Dirasa sudah dua jam mereka menikmati berenang bersama. Waktu sudah menjunjukkan pukul 16.00 WIB. Waktunya menjalankan sholat ashar bagi umat muslim. Lala, Belin, serta kedua orang tua Belin mengajak untuk segera mengakhiri aktifitas berenangnya.
Ada banyak kamar mandi dirumah Belin, mereka berempat tak perlu mengantri agar dapat memandikan tubuhnya di waktu yang bersamaan. Karena usai menjalankan sholat ashar orang tua Belin akan pergi untuk menghadiri pengajian rutinan di masjid yang dekat dengan rumahnya.
Belin dan Lala berada di kamar Belin, mereka berdua terlihat sangat segar usai memandikan tubuhnya.
“Bel, terimakasih banyak ya atas tumpangan selama dua hari ini. Maaf kalau aku merepotkan keluarga kamu.” ucap Lala sambil melihat Belin yang sedang menyisir rambut panjangnya.
“Hssstttttsts kamu ngomong apa sih! Jangan bilang kayak gitu lagi, kalau enggak, aku dan orang tua aku akan marah sama kamu. Kita semua menganggap kamu seperti keluarga sendiri.” Celoteh Belin.
“Habis ini aku mau pamit pulang, Bel. Aku sudah memikirkan matang-matang tentang keputusan aku ini. Dan nasehat yang sudah diberikan Papah kamu itu sangat menyejukkan hati aku, aku jadi lebih semangat, aku udah nggak takut lagi sama Tante Susi.
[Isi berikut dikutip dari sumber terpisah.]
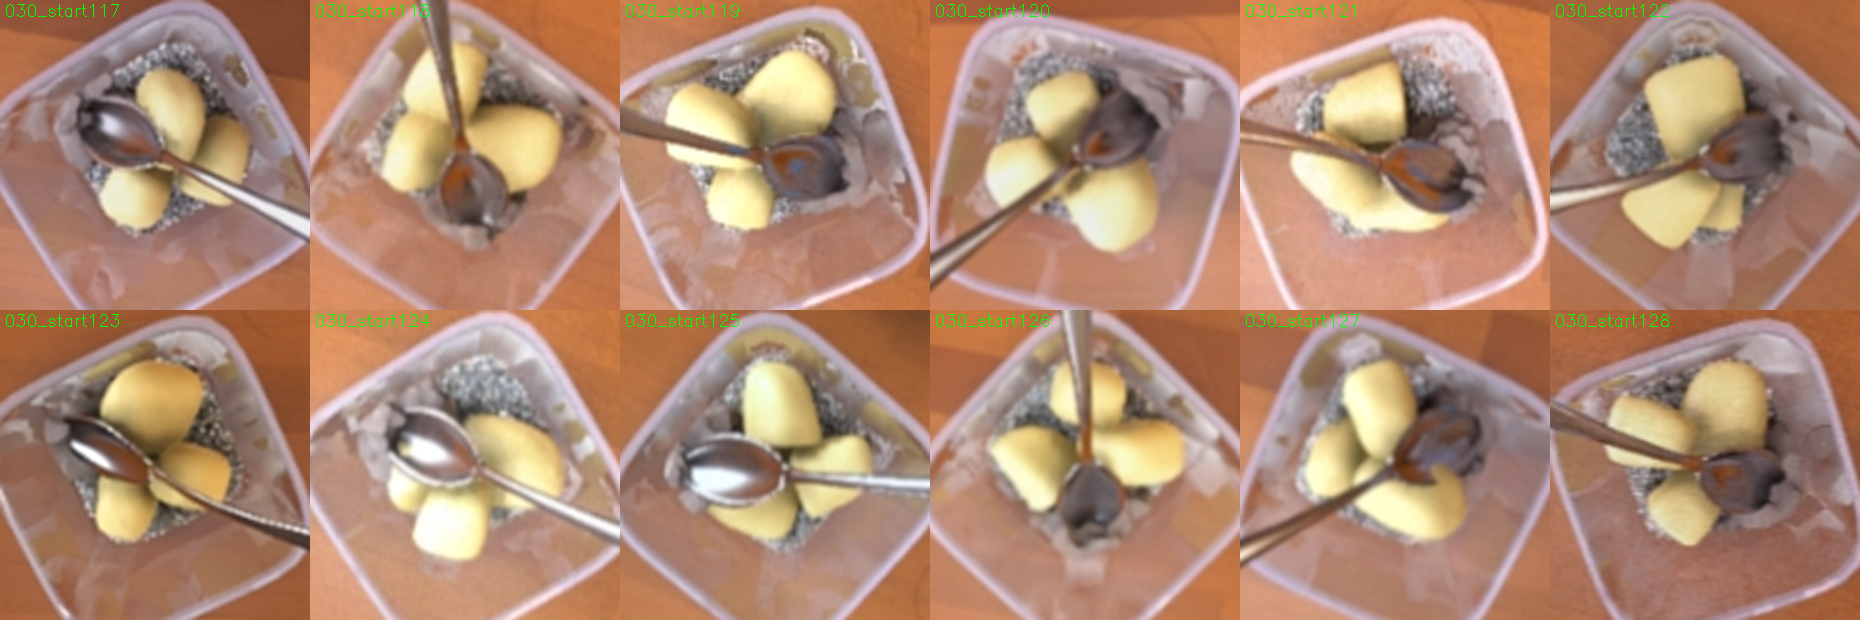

Kabur dari rumah itu termasuk hal yang bodoh untuk menyelesaikan masalah. Bodoh banget aku, payah.” Lala terlihat sangat semangat untuk melanjutkan visi dan misinya.
“Nah, gitu dong. Ini baru Lala yang aku kenal, kamu itu perempuan pemberani, iya kaget aja tiba-tiba lihat kamu mewek waktu itu. Lagian aku udah bilang, kalau ada masalah itu ceritain saja jangan dipendam sendiri. Ingat ya, kamu jangan kabur dari rumah lagi. Untung aja kamu nggak diculik sama orang jahat.” Celoteh Belin sambil menggoda Lala.
Akhirnya sedikit demi sedikit beban berat yang dirasa oleh Lala semakin berkurang. Ia mulai mengemasi beberapa pakaian dan barang kebutuhan pribadinya yang ia bawa sebelumnya. Tak lupa, ia juga menata semua barang pemberian orang tua Belin dan sebagian ia masukkan ke dalam tas ranselnya. Tas ransel Lala memang cukup besar, sehingga hampir semua benda dari orang tua Belin dapat mengisi ruang kosong tas tersebut.
“Bel, Papah sama Mamah kamu kan sudah berangkat ke acara pengajian, aku nanti titip salam ya buat mereka berdua, dan ucapan terimakasih yang sebesar-besarnya karena sudah memberikan sesuatu yang tak ternilai.” Ucap Lala saat akan meninggalkan rumah Belin.
“Siap bosque. Nanti aku sampaikan ke Papah dan Mamah. Dan kamu juga jangan kapok buat nginap disini, okay!” sahut Belin dengan semangat.
“Baik, kalau kamu sudah siap, aku akan mengantar kamu pulang sampai rumah. Karena aku nggak mau melihat kamu kayak kemarin.” Belin kembali mengomel.
“Hehe iya-iya, maklum juga kali, namanya juga lagi stres. Jadi malu kalau ingat kejadian malam itu.” Ucap Lala meringis.
Mereka berdua sempat bercanda tawa bersama. Kemudian Belin memanggil sopir pribadinya untuk menyiapkan mobil dan mengantar sahabatnya hingga sampai tujuan.